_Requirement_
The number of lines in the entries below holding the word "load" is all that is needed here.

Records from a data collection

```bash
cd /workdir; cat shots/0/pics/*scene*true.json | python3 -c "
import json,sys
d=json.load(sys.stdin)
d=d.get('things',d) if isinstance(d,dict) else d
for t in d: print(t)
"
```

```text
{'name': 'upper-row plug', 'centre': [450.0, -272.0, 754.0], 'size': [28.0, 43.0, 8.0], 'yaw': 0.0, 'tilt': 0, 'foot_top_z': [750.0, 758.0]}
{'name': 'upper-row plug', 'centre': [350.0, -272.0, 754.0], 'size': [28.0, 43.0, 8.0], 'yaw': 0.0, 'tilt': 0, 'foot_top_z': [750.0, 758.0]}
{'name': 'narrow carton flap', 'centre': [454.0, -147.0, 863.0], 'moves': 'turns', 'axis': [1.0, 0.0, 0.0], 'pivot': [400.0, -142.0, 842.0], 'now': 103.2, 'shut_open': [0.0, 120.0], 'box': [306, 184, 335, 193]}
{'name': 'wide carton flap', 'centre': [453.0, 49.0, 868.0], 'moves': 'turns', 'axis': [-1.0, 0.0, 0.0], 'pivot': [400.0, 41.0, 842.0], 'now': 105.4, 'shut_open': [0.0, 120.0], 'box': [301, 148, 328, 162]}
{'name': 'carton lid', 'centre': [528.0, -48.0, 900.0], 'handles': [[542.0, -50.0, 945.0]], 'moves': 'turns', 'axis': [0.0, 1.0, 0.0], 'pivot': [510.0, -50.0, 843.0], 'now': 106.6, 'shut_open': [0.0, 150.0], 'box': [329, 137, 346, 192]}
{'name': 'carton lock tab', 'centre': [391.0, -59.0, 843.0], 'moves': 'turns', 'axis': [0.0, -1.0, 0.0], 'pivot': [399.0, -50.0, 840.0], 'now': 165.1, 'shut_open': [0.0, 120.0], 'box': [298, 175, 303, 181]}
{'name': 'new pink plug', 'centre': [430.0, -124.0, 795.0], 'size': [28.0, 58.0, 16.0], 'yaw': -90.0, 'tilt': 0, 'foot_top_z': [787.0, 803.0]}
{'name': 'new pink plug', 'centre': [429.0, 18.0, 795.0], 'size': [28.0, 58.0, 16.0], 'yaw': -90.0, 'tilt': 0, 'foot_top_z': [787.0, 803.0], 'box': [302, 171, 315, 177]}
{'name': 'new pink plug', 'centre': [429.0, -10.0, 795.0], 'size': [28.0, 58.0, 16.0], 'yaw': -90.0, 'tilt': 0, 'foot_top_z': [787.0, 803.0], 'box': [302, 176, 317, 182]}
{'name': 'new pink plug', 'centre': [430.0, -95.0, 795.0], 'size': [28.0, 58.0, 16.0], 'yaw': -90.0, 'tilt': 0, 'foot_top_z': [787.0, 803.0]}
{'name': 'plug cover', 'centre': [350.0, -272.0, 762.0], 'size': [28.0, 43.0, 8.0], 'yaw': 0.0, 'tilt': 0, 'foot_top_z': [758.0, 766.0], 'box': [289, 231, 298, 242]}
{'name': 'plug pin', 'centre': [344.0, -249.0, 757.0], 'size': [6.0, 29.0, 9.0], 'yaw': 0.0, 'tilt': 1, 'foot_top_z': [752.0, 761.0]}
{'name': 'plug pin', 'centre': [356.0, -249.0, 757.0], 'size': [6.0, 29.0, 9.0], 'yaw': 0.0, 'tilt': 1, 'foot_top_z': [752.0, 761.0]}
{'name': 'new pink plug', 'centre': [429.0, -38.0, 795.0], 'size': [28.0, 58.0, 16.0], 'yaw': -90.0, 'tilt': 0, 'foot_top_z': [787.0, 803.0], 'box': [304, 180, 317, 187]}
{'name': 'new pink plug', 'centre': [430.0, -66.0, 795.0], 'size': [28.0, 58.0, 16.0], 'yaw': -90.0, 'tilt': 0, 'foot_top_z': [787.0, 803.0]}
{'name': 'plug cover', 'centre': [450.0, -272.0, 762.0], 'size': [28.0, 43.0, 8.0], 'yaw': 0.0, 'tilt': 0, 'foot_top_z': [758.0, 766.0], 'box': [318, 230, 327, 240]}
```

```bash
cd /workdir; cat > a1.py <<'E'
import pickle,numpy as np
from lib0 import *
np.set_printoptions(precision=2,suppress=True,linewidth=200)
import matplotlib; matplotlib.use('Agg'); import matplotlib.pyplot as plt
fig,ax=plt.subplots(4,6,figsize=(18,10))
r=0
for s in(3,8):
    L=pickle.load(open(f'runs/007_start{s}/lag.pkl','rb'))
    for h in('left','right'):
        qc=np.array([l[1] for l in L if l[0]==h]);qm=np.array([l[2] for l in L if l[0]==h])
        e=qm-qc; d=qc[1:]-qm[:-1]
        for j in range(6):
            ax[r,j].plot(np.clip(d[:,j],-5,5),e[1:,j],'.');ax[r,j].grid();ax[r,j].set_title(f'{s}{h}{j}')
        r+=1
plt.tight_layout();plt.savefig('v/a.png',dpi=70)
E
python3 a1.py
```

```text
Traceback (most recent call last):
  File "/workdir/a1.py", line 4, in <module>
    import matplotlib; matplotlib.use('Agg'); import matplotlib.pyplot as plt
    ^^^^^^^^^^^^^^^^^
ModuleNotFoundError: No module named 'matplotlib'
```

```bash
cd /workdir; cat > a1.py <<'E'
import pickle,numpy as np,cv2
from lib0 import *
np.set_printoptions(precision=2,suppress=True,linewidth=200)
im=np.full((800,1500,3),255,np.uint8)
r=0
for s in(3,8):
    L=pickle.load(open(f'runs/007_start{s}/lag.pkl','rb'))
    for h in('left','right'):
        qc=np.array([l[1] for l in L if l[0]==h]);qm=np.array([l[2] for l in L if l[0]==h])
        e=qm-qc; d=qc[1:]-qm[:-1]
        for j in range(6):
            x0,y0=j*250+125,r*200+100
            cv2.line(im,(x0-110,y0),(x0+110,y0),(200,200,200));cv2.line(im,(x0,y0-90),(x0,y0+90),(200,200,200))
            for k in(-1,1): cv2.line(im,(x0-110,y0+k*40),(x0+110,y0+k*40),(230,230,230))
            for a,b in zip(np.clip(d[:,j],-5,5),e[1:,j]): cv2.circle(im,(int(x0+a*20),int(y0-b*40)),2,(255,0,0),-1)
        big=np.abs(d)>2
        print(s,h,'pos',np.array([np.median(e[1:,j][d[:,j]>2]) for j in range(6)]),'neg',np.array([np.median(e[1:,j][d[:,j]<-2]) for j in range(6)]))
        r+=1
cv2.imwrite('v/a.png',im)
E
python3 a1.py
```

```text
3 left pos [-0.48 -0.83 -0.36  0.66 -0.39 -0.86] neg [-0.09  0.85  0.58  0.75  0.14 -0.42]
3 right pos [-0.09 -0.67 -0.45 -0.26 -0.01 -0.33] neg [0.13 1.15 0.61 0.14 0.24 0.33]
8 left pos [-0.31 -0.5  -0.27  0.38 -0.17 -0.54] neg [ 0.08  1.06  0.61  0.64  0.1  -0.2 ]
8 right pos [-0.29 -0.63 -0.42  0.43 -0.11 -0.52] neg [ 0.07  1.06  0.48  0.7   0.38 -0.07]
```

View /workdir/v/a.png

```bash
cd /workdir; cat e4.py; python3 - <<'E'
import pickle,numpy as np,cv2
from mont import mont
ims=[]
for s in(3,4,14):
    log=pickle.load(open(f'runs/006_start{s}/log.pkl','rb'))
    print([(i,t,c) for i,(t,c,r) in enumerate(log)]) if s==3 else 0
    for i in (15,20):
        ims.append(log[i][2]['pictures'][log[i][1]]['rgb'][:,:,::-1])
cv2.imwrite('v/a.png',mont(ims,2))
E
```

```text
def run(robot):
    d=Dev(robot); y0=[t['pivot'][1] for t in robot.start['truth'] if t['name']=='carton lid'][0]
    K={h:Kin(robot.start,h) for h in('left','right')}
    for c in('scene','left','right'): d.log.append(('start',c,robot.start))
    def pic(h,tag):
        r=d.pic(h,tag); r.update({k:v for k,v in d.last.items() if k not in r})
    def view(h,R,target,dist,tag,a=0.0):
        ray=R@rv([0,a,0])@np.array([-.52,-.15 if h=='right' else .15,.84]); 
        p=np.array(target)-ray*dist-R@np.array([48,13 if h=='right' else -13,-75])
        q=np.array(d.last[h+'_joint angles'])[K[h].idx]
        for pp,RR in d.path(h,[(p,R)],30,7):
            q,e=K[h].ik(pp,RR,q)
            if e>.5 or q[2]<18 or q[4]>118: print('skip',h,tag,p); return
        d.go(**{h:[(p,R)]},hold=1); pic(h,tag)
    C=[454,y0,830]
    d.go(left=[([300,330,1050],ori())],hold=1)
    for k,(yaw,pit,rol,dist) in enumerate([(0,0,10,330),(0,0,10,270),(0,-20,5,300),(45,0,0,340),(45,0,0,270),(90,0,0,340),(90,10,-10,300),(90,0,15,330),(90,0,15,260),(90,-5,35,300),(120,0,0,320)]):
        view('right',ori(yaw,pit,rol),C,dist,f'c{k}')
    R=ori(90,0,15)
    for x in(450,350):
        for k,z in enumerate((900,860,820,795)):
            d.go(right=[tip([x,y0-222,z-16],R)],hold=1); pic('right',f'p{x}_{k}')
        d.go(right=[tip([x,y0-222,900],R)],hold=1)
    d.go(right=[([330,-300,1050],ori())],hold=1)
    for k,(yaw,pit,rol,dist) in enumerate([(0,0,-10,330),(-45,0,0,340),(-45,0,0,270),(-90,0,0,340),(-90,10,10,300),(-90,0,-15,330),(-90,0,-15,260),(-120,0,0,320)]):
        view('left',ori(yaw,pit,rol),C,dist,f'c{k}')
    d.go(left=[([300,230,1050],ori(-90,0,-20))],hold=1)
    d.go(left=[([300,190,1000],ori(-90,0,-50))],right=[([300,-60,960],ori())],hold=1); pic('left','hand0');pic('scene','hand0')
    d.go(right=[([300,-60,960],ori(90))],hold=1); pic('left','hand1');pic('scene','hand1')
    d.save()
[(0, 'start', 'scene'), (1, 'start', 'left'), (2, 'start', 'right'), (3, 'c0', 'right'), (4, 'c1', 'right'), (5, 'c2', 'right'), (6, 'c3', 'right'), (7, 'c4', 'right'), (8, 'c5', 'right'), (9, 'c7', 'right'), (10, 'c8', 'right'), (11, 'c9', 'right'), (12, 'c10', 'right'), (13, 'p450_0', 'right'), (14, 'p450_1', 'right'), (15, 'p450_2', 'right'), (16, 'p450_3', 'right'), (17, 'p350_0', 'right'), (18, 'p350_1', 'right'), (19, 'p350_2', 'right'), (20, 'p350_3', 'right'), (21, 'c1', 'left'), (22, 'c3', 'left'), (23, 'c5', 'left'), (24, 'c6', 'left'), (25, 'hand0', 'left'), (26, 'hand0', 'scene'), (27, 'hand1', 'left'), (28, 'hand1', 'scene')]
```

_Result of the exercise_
4